Continuing the series of ‘The Seven P’s’ this blog focuses on a key element which is often overlooked but can be the difference between marketing success and failure – your people!
A couple of recent TV shows have recently come back on our screens which hammer home the message of how important people are within the marketing mix.
Ramsey’s Kitchen Nightmares and Undercover Boss are perfect examples of how good people can elevate a brand above its competitors whilst bad people (or I should rather say unmotivated people) can ensure that a customer never buys from your company again.
And don’t think that you do not need to read this if you just work for yourself as a sole trader – YOU are still a key element of your marketing mix, so read on!
Leading from the Top
OK let’s start with Gordon Ramsey and his Kitchen Nightmares. You could argue that 9 times out of 10 it is the ‘product’ that is wrong with the featured restaurant (i.e. the food) and to a certain extent you are right – this does always need addressing.
However if you watch any episode you will notice that there are always 4 key marketing elements that Gordon addresses – the product is the first one, the physical environment (the décor), the processes, and finally the people. However it is the people that are the most important element and I will explain why.
Whenever ‘Chef Ramsey’ turns up at this week’s disaster zone you will notice a common similarity between the restaurant owners who are always in one of two camps:
1. They are at their emotional wits end and have lost their drive and passion to make it work
2. They are in denial that there is anything wrong.

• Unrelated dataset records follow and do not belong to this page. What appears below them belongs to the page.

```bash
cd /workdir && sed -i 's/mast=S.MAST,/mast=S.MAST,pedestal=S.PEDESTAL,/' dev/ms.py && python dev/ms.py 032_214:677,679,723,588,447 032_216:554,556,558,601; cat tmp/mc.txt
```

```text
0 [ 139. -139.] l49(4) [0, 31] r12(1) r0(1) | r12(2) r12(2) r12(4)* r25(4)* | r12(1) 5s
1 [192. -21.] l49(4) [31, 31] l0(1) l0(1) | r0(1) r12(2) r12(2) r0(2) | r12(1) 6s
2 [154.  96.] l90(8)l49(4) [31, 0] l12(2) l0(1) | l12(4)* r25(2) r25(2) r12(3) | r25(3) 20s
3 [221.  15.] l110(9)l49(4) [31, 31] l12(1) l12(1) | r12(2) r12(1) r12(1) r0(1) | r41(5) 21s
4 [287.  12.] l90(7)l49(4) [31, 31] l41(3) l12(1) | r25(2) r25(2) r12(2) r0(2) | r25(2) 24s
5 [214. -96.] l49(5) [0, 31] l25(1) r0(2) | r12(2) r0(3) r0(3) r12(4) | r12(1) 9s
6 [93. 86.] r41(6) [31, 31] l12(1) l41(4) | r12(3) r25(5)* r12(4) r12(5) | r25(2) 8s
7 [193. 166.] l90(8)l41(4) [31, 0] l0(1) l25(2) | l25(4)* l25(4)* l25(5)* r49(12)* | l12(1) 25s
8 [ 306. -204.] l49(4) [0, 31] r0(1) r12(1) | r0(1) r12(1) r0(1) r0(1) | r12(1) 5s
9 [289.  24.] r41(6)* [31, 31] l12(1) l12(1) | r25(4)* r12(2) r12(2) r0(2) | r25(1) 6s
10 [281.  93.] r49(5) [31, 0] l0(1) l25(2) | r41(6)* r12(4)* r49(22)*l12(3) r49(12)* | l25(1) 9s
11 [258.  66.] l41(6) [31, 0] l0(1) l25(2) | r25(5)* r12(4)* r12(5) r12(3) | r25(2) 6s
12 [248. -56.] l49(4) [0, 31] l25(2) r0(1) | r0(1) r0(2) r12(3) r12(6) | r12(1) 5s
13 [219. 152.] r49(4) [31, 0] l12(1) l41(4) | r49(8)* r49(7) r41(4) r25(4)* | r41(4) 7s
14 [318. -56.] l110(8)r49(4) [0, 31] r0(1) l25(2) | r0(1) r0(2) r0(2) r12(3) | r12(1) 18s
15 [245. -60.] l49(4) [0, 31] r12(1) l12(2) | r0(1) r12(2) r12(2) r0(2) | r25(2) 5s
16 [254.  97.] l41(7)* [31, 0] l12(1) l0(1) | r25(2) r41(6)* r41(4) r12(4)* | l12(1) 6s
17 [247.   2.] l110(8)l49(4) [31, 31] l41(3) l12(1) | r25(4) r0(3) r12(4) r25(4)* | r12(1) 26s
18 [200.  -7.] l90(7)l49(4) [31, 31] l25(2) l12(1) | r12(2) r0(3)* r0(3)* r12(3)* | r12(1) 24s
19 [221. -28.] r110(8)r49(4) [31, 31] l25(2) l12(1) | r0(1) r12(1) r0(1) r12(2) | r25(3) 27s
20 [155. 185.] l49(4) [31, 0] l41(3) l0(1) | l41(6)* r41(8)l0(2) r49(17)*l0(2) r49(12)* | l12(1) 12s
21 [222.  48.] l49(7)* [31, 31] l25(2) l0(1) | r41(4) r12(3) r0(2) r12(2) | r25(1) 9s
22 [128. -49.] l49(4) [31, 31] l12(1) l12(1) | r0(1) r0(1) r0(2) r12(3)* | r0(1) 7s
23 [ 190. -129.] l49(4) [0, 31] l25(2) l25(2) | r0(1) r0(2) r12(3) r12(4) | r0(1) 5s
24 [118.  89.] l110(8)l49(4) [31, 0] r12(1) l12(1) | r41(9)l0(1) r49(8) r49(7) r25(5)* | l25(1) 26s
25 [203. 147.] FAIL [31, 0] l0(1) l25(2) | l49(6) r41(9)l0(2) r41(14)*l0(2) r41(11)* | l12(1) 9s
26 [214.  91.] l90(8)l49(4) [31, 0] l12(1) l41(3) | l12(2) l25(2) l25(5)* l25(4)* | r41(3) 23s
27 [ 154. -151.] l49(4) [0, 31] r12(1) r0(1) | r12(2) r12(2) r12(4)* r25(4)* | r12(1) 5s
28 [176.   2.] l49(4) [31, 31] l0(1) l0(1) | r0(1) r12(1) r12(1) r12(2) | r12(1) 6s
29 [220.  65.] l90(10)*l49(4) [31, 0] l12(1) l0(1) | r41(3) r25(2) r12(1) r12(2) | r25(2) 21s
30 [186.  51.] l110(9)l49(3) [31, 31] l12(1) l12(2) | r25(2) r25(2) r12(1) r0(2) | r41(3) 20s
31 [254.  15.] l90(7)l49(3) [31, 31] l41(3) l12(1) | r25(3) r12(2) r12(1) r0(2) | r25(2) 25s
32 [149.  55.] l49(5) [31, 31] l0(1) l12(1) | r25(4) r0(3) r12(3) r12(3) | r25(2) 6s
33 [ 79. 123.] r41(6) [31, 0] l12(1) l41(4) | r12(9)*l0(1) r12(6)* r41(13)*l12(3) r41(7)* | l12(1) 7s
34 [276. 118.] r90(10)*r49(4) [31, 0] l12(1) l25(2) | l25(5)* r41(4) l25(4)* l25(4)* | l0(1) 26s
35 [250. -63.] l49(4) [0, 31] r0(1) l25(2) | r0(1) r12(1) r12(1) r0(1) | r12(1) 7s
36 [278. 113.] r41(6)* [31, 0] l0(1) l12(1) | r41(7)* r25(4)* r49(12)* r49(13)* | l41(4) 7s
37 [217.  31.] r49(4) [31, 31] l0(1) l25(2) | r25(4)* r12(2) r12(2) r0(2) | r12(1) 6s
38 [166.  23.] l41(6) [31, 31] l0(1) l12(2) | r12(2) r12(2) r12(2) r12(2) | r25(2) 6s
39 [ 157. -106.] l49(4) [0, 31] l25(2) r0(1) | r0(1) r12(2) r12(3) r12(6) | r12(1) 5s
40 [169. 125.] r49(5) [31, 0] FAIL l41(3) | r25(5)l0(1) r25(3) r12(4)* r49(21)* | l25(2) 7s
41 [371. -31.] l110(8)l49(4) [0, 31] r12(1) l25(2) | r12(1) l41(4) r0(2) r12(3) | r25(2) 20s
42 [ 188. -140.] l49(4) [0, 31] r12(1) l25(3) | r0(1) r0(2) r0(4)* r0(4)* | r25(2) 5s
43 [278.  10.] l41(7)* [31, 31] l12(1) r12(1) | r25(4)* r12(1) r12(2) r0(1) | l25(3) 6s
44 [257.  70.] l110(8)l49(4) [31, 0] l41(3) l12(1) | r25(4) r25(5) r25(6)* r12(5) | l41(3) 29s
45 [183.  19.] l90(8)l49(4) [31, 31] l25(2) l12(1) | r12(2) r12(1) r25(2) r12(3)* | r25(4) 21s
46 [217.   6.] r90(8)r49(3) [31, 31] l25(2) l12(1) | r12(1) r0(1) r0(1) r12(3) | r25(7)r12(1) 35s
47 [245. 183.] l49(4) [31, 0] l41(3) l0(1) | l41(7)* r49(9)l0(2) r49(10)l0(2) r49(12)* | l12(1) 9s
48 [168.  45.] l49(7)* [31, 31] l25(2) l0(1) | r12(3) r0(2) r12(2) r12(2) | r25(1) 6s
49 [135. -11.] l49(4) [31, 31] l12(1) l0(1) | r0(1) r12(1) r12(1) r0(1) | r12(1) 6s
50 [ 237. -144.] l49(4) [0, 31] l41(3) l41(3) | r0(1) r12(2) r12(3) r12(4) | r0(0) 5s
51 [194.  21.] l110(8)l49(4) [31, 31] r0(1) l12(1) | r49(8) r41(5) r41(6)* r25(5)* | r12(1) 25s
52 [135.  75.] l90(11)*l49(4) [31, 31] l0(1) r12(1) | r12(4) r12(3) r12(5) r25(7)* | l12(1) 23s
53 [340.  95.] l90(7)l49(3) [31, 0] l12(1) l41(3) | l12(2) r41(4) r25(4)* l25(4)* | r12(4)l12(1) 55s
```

Throughout any organisation the staff are lead by the people at the top and if there is no passion and direction coming from the leader then this will filter through to the customer facing staff.
If the person at the top is demotivated or delusional then not only will the standards of the people drop but subsequently so will the quality of the product, the slickness of the processes and systems and the physical environment – which in this show is both the dining area and the kitchens. Everything stems from the people.
Although every episode ends with a restaurant and menu makeover, the main key difference that Gordon makes is getting the staff believing in themselves and the restaurant again and taking pride in the service that they are delivering. If he doesn’t achieve this, the rest is purely cosmetic and will just delay the inevitable.
Whereas Kitchen Nightmares focuses on a one location business, Undercover Boss tackles the problems of how to maintain control over businesses across multiple geographic locations. However what is strikingly obvious again is that the key element to the smooth running of a successful business is its PEOPLE.
Again there is a key repetitive theme throughout this series and you can see that when a badly wigged boss visits different outlets – although the brand, product, price and interiors are almost the same they still have a completely different feel and operate at different levels of performance – and this is purely down to the people.
Those people who love the company that they work for and what the brand stands for, enthuse passion and customer service and this is what makes customers return again and again.
Recently on one episode about Isuzu Trucks the head of the business commented that she was disappointed that they had invested a lot of time and money on creating a customer care programme which was not being efficiently filtered through to its customers. However this is no-one else’s fault but the board of the company.
There are two levels of customer care. Ultimately you are looking to service your external customers, so that they become repeat customers and potentially even brand ambassadors for your business. However, first you have to engage with your internal customers – your staff. If you fail to create brand ambassadors within your own business then it will never filter through to your clients.
So now on to those who cry “but I don’t have any people to manage, I am a sole trader”. Well guess what, YOU are the people element of your marketing mix.
You will have heard time and time again the “people buy people” and you hear this regularly because it is true. When anyone sets up in business they spend all of their time working on perfecting the product or service. This is the core element (they believe) that will make or break the business.
They then spend money on getting a website and a brochure to promote the product or service and price their product accordingly to generate interest.
Now, OK, if you work in a commodity product industry where people are transacting online this probably won’t apply, but any non-commodity product or service providers try this exercise.
Think back to the last time a new customer bought from you. Was it purely the product they loved, was it your pricing, was it your brochure? Well even if they did love all of those things, if they didn’t have confidence in YOU (or even like you) then they would have never have ordered from you!
Never lose sight of the fact that it is people that are crucial to the marketing success of your business – whether it is the people at the top or the people at the very bottom. They all communicate your brand values in some way.
My wife and I have shopped at Sainsbury’s for the last 15 years and have always found it a more enjoyable experience than other local supermarkets.
However on our last visit my wife asked at the customer services desk whether should could add the points from her last shop (and she had her receipt) to her Nectar card as she had forgotten it last time she shopped there. The response she received from the Customer Service Manager was rude – it wasn’t a polite ‘no sorry but we can only add these on within 14 days of the shop’ it was a snarling ‘don’t be so stupid’ sort of response.
This is an example of how 15 years of brand loyalty can be undone in one day by one person! Beware!